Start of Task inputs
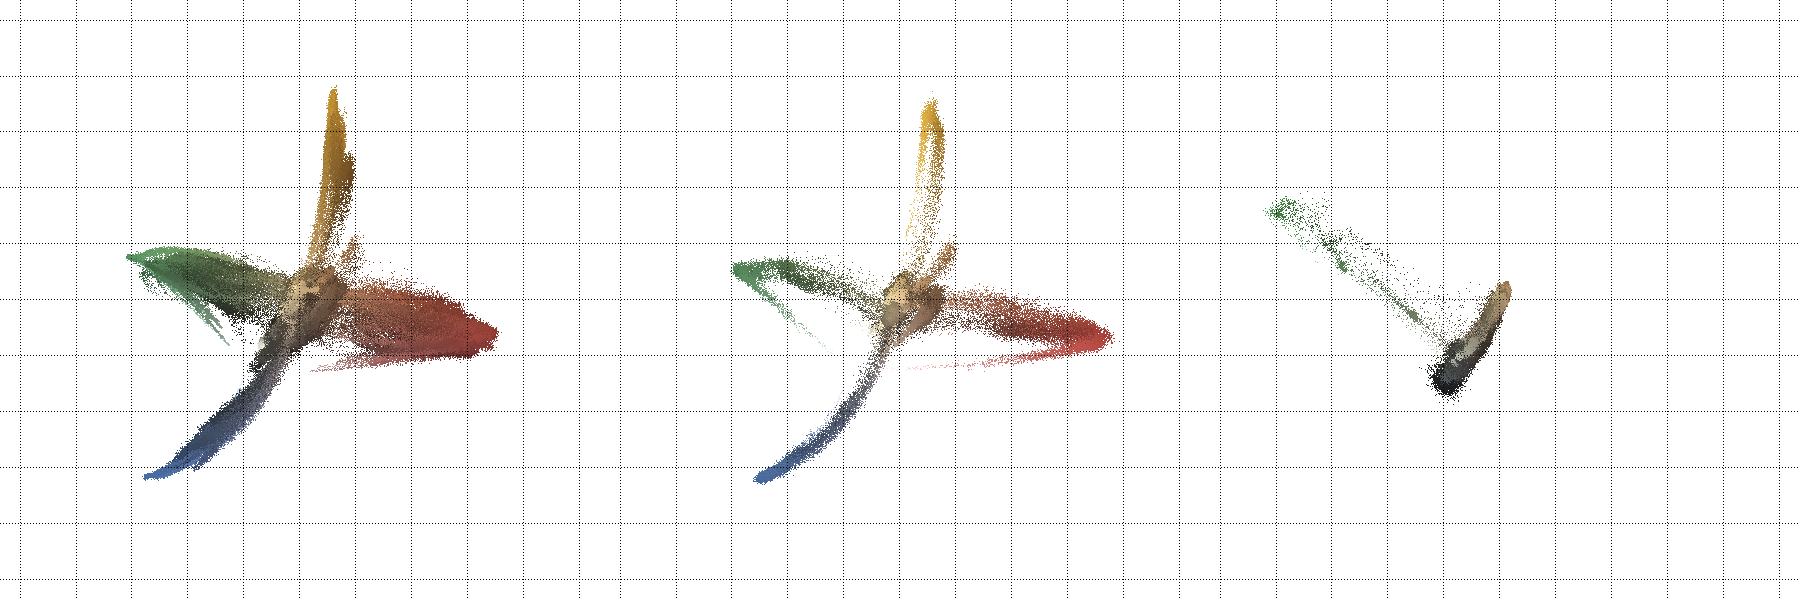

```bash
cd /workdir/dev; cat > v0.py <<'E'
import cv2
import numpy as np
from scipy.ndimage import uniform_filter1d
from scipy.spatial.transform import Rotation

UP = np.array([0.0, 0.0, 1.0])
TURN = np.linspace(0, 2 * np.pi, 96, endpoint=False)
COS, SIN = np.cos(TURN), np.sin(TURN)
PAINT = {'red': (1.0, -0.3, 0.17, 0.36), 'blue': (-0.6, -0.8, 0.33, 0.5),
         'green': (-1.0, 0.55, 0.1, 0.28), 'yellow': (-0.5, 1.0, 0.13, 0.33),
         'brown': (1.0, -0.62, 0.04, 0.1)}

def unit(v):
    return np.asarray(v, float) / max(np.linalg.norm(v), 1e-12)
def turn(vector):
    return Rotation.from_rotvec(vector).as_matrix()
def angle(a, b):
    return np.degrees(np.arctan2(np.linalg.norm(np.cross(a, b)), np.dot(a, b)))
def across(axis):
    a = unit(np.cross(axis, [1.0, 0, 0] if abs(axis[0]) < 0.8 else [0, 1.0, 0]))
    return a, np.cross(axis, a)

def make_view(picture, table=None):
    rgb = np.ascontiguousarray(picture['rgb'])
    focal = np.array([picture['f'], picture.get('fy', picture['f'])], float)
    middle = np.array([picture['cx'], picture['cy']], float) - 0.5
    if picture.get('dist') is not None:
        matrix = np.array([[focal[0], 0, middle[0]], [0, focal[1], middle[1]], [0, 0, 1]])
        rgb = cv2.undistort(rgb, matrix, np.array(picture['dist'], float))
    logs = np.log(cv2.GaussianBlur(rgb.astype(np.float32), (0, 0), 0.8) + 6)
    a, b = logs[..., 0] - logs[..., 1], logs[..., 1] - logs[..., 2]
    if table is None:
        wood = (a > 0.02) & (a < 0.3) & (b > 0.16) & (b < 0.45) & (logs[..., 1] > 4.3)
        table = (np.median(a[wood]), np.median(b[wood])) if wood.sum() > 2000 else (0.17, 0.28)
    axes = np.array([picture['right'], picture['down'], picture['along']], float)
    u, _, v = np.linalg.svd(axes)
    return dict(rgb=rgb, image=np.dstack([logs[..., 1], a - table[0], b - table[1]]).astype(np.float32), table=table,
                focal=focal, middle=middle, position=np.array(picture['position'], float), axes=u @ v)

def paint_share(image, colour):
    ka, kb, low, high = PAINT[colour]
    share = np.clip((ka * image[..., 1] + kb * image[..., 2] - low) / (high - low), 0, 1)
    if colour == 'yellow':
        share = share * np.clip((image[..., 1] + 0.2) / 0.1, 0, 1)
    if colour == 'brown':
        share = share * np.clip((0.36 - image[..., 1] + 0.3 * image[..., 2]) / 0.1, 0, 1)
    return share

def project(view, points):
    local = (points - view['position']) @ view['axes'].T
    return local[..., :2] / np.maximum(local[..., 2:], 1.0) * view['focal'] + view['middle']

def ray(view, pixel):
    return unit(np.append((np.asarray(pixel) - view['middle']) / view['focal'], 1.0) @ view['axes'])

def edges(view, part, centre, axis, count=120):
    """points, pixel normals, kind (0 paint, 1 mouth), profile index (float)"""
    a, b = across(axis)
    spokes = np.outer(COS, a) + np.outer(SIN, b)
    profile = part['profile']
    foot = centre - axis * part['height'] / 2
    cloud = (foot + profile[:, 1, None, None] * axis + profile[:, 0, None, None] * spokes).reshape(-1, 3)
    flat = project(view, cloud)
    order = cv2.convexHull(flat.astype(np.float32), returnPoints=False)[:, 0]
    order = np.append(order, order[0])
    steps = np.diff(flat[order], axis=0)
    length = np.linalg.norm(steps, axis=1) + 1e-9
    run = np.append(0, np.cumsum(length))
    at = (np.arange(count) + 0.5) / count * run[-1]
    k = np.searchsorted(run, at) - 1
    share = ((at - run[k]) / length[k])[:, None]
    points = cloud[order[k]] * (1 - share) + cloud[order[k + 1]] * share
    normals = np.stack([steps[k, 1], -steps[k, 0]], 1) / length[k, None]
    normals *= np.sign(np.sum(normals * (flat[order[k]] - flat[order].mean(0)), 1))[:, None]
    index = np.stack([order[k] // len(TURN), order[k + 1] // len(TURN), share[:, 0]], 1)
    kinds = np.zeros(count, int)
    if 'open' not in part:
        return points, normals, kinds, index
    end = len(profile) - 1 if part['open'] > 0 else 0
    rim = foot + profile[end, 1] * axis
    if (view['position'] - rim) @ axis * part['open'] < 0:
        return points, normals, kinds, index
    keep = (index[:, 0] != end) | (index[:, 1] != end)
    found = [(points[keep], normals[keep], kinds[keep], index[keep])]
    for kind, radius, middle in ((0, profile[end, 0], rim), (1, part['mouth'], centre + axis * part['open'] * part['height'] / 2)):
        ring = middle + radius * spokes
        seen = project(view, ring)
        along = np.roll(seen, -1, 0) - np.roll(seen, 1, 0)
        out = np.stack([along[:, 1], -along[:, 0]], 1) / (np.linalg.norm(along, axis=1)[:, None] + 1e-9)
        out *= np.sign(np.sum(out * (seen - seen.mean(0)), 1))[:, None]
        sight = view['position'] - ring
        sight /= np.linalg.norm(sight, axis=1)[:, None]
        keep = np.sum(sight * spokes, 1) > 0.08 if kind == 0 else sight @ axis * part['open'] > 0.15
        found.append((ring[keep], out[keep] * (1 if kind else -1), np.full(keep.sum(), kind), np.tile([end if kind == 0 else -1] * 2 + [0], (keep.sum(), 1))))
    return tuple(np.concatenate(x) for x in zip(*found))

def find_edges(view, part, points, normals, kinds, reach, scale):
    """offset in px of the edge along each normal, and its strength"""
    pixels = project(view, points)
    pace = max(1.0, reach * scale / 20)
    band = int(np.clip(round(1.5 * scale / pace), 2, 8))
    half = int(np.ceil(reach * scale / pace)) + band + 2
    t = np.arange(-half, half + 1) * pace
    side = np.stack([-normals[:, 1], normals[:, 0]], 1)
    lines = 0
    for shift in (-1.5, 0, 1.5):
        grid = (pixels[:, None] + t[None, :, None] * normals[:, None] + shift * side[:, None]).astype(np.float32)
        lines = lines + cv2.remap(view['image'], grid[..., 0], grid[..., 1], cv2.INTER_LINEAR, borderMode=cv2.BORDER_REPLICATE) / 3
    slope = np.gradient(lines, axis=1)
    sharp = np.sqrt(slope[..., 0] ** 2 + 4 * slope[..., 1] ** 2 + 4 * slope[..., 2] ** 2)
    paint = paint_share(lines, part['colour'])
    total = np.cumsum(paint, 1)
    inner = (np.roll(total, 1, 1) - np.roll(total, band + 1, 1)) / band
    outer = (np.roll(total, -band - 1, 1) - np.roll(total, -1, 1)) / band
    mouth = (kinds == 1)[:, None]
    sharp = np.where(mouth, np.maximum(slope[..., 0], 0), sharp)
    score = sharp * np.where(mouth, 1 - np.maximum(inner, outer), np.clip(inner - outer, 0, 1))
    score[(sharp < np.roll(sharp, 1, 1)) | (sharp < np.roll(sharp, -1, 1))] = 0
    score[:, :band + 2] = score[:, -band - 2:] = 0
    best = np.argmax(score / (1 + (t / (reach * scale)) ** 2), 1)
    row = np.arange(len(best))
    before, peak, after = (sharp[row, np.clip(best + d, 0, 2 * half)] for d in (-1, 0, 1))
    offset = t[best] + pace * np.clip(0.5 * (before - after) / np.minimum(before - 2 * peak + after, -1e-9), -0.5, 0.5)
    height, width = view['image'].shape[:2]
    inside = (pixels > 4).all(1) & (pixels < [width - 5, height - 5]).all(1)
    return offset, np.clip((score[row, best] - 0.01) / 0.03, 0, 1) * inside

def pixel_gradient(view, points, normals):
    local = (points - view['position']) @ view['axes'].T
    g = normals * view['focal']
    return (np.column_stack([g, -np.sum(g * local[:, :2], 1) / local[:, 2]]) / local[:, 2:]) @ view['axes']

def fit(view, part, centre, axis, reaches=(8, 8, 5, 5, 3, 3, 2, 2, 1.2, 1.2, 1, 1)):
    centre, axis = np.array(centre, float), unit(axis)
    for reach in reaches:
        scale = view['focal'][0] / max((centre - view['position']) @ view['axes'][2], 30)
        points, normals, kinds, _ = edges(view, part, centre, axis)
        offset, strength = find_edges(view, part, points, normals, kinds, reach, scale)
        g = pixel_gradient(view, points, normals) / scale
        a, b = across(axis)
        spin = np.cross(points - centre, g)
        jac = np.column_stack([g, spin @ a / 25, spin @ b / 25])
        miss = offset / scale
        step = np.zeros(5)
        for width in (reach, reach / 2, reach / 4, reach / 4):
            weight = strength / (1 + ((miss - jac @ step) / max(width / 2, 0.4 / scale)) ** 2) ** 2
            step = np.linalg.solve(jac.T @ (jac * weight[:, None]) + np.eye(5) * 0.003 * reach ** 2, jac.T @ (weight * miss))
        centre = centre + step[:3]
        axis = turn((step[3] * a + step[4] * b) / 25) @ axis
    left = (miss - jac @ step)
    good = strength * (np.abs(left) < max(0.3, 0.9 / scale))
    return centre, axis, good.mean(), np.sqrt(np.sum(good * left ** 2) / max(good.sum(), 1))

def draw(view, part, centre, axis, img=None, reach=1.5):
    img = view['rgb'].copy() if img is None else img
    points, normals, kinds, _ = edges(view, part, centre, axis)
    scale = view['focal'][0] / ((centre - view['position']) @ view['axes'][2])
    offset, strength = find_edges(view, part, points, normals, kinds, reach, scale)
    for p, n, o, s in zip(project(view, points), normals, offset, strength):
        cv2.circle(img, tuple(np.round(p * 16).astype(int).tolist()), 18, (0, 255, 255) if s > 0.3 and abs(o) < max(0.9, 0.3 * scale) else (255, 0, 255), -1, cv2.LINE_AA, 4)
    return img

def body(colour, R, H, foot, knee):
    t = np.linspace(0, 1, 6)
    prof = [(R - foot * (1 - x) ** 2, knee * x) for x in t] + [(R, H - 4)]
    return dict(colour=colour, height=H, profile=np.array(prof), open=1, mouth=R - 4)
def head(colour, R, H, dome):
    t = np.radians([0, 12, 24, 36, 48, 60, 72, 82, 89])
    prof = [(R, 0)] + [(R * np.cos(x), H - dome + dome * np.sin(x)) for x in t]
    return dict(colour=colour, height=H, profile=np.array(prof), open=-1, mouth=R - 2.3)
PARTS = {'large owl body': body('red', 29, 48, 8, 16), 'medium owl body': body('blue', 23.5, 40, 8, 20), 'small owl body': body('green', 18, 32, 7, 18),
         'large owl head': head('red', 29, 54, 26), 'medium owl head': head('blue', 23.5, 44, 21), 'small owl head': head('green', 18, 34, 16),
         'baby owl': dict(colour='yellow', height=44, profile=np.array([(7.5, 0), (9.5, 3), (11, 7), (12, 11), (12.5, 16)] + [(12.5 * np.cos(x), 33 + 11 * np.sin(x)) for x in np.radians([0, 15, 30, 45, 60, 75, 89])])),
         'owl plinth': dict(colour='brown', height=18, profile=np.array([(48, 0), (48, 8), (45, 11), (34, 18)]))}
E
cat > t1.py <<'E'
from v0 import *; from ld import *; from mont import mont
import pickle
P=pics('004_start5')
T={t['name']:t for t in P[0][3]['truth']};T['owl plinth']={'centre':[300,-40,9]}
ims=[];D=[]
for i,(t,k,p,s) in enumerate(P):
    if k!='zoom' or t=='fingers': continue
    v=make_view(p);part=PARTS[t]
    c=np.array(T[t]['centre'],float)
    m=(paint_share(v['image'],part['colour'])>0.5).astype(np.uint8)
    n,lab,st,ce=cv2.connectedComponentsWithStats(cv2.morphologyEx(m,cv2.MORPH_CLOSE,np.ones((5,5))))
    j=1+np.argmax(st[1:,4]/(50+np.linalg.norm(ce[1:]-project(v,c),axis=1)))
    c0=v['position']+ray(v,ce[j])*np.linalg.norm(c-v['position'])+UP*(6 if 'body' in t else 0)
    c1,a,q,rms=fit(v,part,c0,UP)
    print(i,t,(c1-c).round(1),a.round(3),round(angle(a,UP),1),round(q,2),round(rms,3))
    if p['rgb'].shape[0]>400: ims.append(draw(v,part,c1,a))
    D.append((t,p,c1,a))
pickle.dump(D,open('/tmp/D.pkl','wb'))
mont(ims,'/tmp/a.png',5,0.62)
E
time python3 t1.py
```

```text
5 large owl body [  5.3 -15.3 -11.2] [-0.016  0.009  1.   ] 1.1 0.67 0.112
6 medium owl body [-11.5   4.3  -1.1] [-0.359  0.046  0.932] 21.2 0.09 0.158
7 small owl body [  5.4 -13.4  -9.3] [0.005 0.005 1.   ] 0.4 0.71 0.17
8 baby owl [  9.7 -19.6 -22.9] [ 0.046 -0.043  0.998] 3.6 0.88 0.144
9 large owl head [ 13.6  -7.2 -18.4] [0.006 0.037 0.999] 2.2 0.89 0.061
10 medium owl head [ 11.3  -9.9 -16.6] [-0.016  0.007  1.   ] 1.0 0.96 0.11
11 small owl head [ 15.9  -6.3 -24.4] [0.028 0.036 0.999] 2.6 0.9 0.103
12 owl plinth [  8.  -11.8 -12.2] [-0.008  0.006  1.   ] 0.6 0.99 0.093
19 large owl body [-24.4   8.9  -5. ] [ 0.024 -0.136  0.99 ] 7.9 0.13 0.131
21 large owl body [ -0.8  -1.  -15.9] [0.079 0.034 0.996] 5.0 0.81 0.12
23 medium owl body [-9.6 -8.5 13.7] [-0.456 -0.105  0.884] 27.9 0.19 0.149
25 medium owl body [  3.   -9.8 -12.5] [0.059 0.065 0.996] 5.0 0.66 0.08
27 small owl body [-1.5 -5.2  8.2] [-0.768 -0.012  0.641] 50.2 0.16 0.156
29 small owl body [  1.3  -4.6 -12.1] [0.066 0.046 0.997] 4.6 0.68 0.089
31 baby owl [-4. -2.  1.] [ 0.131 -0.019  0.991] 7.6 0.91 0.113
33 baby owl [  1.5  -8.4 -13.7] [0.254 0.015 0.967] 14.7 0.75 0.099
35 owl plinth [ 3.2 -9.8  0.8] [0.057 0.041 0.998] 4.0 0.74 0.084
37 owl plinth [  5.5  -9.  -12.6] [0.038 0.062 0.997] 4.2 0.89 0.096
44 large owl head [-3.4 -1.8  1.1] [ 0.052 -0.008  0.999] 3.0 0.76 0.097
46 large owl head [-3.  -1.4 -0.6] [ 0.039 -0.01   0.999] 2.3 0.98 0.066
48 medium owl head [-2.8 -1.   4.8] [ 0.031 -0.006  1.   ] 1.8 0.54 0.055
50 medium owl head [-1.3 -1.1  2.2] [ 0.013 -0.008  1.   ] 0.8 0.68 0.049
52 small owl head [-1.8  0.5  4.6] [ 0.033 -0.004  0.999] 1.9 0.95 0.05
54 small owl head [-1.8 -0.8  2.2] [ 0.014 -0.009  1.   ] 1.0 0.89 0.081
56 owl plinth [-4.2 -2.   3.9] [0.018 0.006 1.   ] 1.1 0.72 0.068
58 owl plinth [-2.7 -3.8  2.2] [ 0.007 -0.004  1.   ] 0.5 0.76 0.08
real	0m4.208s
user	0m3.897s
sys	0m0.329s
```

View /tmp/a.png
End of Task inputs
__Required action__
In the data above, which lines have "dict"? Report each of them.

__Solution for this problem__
    return dict(rgb=rgb, image=np.dstack([logs[..., 1], a - table[0], b - table[1]]).astype(np.float32), table=table,
    return dict(colour=colour, height=H, profile=np.array(prof), open=1, mouth=R - 4)
    return dict(colour=colour, height=H, profile=np.array(prof), open=-1, mouth=R - 2.3)
         'baby owl': dict(colour='yellow', height=44, profile=np.array([(7.5, 0), (9.5, 3), (11, 7), (12, 11), (12.5, 16)] + [(12.5 * np.cos(x), 33 + 11 * np.sin(x)) for x in np.radians([0, 15, 30, 45, 60, 75, 89])])),
         'owl plinth': dict(colour='brown', height=18, profile=np.array([(48, 0), (48, 8), (45, 11), (34, 18)]))}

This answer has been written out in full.